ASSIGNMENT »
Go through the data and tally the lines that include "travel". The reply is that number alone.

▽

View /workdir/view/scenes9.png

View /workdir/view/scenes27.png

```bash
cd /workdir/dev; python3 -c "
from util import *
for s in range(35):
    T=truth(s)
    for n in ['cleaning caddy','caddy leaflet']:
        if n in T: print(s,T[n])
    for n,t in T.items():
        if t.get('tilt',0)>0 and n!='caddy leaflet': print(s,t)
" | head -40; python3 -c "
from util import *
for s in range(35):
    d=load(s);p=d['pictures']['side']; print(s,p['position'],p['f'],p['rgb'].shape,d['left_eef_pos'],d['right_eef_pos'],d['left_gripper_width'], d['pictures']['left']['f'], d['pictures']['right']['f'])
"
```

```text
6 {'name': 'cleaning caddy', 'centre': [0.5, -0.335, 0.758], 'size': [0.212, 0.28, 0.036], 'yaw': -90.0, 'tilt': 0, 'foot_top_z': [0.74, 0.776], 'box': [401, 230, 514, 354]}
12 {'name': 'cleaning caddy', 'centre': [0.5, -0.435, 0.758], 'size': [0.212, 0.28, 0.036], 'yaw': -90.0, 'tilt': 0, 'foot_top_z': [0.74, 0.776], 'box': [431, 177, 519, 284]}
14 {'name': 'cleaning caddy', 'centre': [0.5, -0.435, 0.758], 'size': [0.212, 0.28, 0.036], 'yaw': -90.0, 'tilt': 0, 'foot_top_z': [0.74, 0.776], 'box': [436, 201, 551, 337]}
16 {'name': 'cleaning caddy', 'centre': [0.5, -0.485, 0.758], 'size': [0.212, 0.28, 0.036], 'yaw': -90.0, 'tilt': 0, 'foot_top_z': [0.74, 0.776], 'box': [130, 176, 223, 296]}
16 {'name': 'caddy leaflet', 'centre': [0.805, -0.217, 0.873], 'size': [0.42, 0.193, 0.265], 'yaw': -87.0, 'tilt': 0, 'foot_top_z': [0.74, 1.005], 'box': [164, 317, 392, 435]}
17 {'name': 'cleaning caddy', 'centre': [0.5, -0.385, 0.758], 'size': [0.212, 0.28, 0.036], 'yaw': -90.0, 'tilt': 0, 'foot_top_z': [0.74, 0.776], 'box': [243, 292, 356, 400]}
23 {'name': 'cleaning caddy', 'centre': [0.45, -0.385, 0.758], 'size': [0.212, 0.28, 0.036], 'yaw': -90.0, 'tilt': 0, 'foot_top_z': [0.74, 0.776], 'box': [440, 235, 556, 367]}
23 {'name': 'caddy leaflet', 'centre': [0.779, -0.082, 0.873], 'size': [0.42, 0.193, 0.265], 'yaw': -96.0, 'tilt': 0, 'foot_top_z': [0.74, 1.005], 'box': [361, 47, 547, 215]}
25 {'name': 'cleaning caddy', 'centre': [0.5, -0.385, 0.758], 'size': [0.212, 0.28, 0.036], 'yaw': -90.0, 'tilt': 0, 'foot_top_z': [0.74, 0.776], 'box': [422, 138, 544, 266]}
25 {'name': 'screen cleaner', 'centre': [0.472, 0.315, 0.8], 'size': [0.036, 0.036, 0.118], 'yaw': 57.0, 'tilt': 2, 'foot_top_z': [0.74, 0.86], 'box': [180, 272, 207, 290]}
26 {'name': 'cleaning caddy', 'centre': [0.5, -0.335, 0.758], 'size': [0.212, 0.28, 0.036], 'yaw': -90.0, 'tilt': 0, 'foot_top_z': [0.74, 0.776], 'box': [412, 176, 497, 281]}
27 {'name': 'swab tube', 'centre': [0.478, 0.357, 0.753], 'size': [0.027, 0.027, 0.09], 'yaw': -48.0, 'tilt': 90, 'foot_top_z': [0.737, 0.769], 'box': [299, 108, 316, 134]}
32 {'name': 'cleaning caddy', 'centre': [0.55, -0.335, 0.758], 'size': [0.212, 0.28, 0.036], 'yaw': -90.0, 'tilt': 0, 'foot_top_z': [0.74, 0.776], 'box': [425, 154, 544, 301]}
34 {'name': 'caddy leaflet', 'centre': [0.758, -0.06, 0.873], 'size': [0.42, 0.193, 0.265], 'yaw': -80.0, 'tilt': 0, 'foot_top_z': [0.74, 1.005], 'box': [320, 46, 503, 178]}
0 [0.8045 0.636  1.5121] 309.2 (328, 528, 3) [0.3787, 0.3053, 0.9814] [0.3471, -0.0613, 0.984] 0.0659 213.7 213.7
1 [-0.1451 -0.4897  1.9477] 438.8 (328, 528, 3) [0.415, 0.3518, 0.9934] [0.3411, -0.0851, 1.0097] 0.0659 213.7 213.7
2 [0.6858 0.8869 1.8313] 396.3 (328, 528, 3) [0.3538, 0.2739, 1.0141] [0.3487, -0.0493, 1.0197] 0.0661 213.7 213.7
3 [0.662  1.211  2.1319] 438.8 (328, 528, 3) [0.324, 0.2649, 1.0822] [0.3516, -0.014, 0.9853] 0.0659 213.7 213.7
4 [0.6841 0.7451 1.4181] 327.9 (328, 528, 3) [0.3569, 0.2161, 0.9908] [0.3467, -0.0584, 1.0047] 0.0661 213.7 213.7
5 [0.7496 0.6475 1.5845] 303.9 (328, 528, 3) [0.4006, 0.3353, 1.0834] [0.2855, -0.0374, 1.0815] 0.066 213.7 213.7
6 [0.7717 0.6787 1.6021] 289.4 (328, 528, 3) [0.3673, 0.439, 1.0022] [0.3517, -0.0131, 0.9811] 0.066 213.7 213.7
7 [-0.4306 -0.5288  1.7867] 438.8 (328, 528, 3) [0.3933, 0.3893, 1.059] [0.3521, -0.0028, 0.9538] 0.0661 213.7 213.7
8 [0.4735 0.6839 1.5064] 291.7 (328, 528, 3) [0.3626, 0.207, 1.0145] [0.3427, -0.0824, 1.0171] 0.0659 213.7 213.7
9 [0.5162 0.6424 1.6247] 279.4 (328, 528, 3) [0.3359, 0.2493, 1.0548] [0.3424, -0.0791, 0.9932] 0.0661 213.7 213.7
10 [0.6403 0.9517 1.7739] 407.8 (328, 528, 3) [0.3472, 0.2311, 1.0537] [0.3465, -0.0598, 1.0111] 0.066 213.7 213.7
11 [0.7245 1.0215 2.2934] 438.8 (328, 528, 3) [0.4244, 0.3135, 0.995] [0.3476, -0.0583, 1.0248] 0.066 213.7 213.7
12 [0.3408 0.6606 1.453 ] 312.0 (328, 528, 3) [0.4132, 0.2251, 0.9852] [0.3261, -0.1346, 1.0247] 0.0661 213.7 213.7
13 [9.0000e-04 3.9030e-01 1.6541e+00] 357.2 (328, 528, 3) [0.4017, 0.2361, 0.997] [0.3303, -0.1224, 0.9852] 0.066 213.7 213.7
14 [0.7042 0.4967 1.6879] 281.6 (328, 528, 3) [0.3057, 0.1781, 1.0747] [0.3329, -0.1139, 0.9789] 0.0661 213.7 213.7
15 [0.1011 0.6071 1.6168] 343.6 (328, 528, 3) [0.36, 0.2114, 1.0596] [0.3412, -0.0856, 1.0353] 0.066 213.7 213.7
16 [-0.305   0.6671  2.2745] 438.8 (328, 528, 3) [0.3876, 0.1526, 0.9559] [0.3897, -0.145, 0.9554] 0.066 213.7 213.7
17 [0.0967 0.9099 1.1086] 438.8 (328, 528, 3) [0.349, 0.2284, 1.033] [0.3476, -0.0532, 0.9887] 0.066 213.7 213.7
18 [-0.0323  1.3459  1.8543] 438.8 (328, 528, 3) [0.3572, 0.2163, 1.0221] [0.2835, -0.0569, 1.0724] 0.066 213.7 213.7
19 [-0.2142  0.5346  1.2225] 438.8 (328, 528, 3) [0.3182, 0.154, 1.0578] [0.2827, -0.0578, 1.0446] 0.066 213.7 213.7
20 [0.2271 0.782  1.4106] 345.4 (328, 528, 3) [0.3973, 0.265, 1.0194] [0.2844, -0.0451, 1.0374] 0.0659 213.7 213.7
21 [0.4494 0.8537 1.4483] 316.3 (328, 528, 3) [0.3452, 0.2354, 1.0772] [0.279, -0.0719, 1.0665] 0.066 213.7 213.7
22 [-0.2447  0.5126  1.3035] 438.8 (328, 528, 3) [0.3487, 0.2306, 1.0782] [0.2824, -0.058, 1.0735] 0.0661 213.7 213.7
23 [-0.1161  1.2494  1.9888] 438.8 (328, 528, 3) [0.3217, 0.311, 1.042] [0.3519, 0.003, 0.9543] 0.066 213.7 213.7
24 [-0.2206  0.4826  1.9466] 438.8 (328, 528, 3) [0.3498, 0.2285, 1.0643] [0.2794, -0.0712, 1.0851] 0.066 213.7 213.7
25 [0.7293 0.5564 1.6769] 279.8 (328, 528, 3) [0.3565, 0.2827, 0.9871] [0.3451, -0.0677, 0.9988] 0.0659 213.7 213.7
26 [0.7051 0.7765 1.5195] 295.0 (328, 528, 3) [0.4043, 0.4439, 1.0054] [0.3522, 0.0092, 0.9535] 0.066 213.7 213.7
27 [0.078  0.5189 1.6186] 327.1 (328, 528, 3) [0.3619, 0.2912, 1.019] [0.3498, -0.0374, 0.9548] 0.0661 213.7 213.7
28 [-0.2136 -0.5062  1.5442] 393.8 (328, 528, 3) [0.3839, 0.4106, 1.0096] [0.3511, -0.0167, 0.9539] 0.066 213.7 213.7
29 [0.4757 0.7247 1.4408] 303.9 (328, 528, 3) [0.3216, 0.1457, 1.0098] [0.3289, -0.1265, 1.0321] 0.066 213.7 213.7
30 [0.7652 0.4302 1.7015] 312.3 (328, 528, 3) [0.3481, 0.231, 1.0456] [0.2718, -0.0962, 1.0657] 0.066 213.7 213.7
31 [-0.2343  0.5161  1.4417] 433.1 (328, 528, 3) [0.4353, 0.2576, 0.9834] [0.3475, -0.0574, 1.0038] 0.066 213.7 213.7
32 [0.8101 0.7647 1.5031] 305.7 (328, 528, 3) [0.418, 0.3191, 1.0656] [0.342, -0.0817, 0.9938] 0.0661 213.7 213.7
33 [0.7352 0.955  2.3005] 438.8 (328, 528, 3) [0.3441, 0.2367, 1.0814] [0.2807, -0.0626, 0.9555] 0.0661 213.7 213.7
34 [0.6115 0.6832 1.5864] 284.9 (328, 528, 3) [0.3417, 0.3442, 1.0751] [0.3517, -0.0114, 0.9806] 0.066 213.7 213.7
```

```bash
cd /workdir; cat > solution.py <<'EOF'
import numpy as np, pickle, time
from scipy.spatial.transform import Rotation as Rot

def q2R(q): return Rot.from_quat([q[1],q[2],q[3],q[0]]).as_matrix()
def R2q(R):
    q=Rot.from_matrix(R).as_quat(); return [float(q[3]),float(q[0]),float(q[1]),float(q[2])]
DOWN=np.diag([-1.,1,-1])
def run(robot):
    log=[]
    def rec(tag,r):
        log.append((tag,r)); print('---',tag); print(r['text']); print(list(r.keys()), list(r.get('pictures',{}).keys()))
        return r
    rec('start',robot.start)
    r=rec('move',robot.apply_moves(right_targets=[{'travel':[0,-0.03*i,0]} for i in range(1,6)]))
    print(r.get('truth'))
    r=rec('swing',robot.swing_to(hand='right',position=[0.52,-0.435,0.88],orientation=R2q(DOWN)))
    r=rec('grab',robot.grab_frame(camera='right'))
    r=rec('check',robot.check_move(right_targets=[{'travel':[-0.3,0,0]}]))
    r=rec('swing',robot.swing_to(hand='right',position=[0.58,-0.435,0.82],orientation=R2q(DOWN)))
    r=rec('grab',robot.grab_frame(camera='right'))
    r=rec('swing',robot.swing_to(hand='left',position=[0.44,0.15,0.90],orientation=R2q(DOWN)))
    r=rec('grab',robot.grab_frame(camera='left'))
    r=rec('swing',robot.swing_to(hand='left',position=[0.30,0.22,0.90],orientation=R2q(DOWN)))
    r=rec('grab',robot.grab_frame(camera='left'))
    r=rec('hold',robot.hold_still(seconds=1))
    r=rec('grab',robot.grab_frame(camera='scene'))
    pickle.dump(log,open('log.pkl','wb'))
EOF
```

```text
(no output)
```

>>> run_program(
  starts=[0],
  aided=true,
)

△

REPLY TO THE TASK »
2